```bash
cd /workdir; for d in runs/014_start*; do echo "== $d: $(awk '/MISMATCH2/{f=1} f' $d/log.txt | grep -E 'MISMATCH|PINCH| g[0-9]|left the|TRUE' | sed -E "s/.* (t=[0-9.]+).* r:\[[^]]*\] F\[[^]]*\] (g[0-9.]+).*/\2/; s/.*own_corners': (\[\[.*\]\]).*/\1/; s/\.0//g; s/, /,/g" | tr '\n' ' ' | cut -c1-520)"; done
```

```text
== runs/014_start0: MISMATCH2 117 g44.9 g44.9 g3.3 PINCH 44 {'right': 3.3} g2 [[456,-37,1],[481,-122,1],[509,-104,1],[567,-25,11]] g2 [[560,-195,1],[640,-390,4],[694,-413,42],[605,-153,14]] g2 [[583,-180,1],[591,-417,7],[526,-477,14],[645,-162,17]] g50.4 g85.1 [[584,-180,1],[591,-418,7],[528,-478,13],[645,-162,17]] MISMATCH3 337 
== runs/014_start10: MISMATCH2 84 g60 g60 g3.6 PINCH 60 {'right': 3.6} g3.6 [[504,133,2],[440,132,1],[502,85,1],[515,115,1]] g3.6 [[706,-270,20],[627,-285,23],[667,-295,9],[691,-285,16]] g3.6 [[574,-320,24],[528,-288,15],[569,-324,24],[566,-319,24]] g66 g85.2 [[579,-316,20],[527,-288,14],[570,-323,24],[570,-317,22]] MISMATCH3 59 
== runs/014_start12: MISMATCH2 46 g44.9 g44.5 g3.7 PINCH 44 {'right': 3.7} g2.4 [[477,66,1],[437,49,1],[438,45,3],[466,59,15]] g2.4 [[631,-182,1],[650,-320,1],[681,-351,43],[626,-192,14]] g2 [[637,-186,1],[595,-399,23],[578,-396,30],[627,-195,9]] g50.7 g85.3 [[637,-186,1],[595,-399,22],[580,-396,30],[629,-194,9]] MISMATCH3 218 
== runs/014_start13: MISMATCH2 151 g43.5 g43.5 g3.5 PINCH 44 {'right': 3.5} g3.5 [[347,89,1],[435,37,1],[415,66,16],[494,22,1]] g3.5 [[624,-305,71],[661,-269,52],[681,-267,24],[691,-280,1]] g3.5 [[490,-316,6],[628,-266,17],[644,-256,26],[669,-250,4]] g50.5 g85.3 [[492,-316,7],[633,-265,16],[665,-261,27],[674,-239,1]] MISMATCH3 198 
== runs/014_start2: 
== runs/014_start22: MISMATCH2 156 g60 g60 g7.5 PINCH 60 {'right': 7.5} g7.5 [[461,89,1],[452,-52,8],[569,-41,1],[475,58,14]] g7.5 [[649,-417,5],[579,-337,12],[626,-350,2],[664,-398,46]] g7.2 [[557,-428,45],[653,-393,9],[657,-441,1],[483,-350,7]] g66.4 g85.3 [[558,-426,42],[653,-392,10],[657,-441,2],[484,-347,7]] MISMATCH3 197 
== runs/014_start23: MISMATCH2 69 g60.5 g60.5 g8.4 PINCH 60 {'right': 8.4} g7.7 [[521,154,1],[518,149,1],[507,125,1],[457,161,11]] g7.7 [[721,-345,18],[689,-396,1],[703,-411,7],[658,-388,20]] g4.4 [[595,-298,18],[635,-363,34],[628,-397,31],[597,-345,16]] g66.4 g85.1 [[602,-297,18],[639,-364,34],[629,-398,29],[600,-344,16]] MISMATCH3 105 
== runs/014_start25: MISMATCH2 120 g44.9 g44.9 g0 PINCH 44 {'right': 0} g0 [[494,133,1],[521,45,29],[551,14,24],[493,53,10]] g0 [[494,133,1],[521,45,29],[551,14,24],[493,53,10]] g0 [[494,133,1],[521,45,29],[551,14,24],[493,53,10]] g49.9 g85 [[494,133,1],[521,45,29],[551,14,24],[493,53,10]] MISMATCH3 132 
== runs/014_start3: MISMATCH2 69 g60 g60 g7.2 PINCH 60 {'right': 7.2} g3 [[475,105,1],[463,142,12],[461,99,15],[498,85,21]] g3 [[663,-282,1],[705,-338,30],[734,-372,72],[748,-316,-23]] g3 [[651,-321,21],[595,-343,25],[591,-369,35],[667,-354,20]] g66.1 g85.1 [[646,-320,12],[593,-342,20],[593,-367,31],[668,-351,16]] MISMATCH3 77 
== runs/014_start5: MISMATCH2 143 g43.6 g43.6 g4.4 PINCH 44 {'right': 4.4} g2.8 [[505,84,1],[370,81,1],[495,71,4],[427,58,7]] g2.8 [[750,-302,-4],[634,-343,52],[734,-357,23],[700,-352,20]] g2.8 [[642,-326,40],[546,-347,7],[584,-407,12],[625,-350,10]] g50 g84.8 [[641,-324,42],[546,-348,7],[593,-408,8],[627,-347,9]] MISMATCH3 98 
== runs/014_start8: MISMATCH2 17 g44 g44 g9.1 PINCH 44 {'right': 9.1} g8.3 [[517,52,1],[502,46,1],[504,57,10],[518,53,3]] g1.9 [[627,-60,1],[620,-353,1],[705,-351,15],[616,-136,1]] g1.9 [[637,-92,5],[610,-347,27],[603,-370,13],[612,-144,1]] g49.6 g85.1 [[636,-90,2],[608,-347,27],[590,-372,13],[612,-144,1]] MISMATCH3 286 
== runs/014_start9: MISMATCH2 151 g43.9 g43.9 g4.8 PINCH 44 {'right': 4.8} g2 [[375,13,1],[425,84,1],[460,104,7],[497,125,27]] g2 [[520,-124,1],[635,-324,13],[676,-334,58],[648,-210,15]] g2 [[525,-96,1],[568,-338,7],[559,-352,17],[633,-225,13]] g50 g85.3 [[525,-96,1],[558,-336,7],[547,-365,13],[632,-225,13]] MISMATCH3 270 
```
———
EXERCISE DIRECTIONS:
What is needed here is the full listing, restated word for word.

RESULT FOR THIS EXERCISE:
```bash
cd /workdir; for d in runs/014_start*; do echo "== $d: $(awk '/MISMATCH2/{f=1} f' $d/log.txt | grep -E 'MISMATCH|PINCH| g[0-9]|left the|TRUE' | sed -E "s/.* (t=[0-9.]+).* r:\[[^]]*\] F\[[^]]*\] (g[0-9.]+).*/\2/; s/.*own_corners': (\[\[.*\]\]).*/\1/; s/\.0//g; s/, /,/g" | tr '\n' ' ' | cut -c1-520)"; done
```

```text
== runs/014_start0: MISMATCH2 117 g44.9 g44.9 g3.3 PINCH 44 {'right': 3.3} g2 [[456,-37,1],[481,-122,1],[509,-104,1],[567,-25,11]] g2 [[560,-195,1],[640,-390,4],[694,-413,42],[605,-153,14]] g2 [[583,-180,1],[591,-417,7],[526,-477,14],[645,-162,17]] g50.4 g85.1 [[584,-180,1],[591,-418,7],[528,-478,13],[645,-162,17]] MISMATCH3 337 
== runs/014_start10: MISMATCH2 84 g60 g60 g3.6 PINCH 60 {'right': 3.6} g3.6 [[504,133,2],[440,132,1],[502,85,1],[515,115,1]] g3.6 [[706,-270,20],[627,-285,23],[667,-295,9],[691,-285,16]] g3.6 [[574,-320,24],[528,-288,15],[569,-324,24],[566,-319,24]] g66 g85.2 [[579,-316,20],[527,-288,14],[570,-323,24],[570,-317,22]] MISMATCH3 59 
== runs/014_start12: MISMATCH2 46 g44.9 g44.5 g3.7 PINCH 44 {'right': 3.7} g2.4 [[477,66,1],[437,49,1],[438,45,3],[466,59,15]] g2.4 [[631,-182,1],[650,-320,1],[681,-351,43],[626,-192,14]] g2 [[637,-186,1],[595,-399,23],[578,-396,30],[627,-195,9]] g50.7 g85.3 [[637,-186,1],[595,-399,22],[580,-396,30],[629,-194,9]] MISMATCH3 218 
== runs/014_start13: MISMATCH2 151 g43.5 g43.5 g3.5 PINCH 44 {'right': 3.5} g3.5 [[347,89,1],[435,37,1],[415,66,16],[494,22,1]] g3.5 [[624,-305,71],[661,-269,52],[681,-267,24],[691,-280,1]] g3.5 [[490,-316,6],[628,-266,17],[644,-256,26],[669,-250,4]] g50.5 g85.3 [[492,-316,7],[633,-265,16],[665,-261,27],[674,-239,1]] MISMATCH3 198 
== runs/014_start2: 
== runs/014_start22: MISMATCH2 156 g60 g60 g7.5 PINCH 60 {'right': 7.5} g7.5 [[461,89,1],[452,-52,8],[569,-41,1],[475,58,14]] g7.5 [[649,-417,5],[579,-337,12],[626,-350,2],[664,-398,46]] g7.2 [[557,-428,45],[653,-393,9],[657,-441,1],[483,-350,7]] g66.4 g85.3 [[558,-426,42],[653,-392,10],[657,-441,2],[484,-347,7]] MISMATCH3 197 
== runs/014_start23: MISMATCH2 69 g60.5 g60.5 g8.4 PINCH 60 {'right': 8.4} g7.7 [[521,154,1],[518,149,1],[507,125,1],[457,161,11]] g7.7 [[721,-345,18],[689,-396,1],[703,-411,7],[658,-388,20]] g4.4 [[595,-298,18],[635,-363,34],[628,-397,31],[597,-345,16]] g66.4 g85.1 [[602,-297,18],[639,-364,34],[629,-398,29],[600,-344,16]] MISMATCH3 105 
== runs/014_start25: MISMATCH2 120 g44.9 g44.9 g0 PINCH 44 {'right': 0} g0 [[494,133,1],[521,45,29],[551,14,24],[493,53,10]] g0 [[494,133,1],[521,45,29],[551,14,24],[493,53,10]] g0 [[494,133,1],[521,45,29],[551,14,24],[493,53,10]] g49.9 g85 [[494,133,1],[521,45,29],[551,14,24],[493,53,10]] MISMATCH3 132 
== runs/014_start3: MISMATCH2 69 g60 g60 g7.2 PINCH 60 {'right': 7.2} g3 [[475,105,1],[463,142,12],[461,99,15],[498,85,21]] g3 [[663,-282,1],[705,-338,30],[734,-372,72],[748,-316,-23]] g3 [[651,-321,21],[595,-343,25],[591,-369,35],[667,-354,20]] g66.1 g85.1 [[646,-320,12],[593,-342,20],[593,-367,31],[668,-351,16]] MISMATCH3 77 
== runs/014_start5: MISMATCH2 143 g43.6 g43.6 g4.4 PINCH 44 {'right': 4.4} g2.8 [[505,84,1],[370,81,1],[495,71,4],[427,58,7]] g2.8 [[750,-302,-4],[634,-343,52],[734,-357,23],[700,-352,20]] g2.8 [[642,-326,40],[546,-347,7],[584,-407,12],[625,-350,10]] g50 g84.8 [[641,-324,42],[546,-348,7],[593,-408,8],[627,-347,9]] MISMATCH3 98 
== runs/014_start8: MISMATCH2 17 g44 g44 g9.1 PINCH 44 {'right': 9.1} g8.3 [[517,52,1],[502,46,1],[504,57,10],[518,53,3]] g1.9 [[627,-60,1],[620,-353,1],[705,-351,15],[616,-136,1]] g1.9 [[637,-92,5],[610,-347,27],[603,-370,13],[612,-144,1]] g49.6 g85.1 [[636,-90,2],[608,-347,27],[590,-372,13],[612,-144,1]] MISMATCH3 286 
== runs/014_start9: MISMATCH2 151 g43.9 g43.9 g4.8 PINCH 44 {'right': 4.8} g2 [[375,13,1],[425,84,1],[460,104,7],[497,125,27]] g2 [[520,-124,1],[635,-324,13],[676,-334,58],[648,-210,15]] g2 [[525,-96,1],[568,-338,7],[559,-352,17],[633,-225,13]] g50 g85.3 [[525,-96,1],[558,-336,7],[547,-365,13],[632,-225,13]] MISMATCH3 270 
```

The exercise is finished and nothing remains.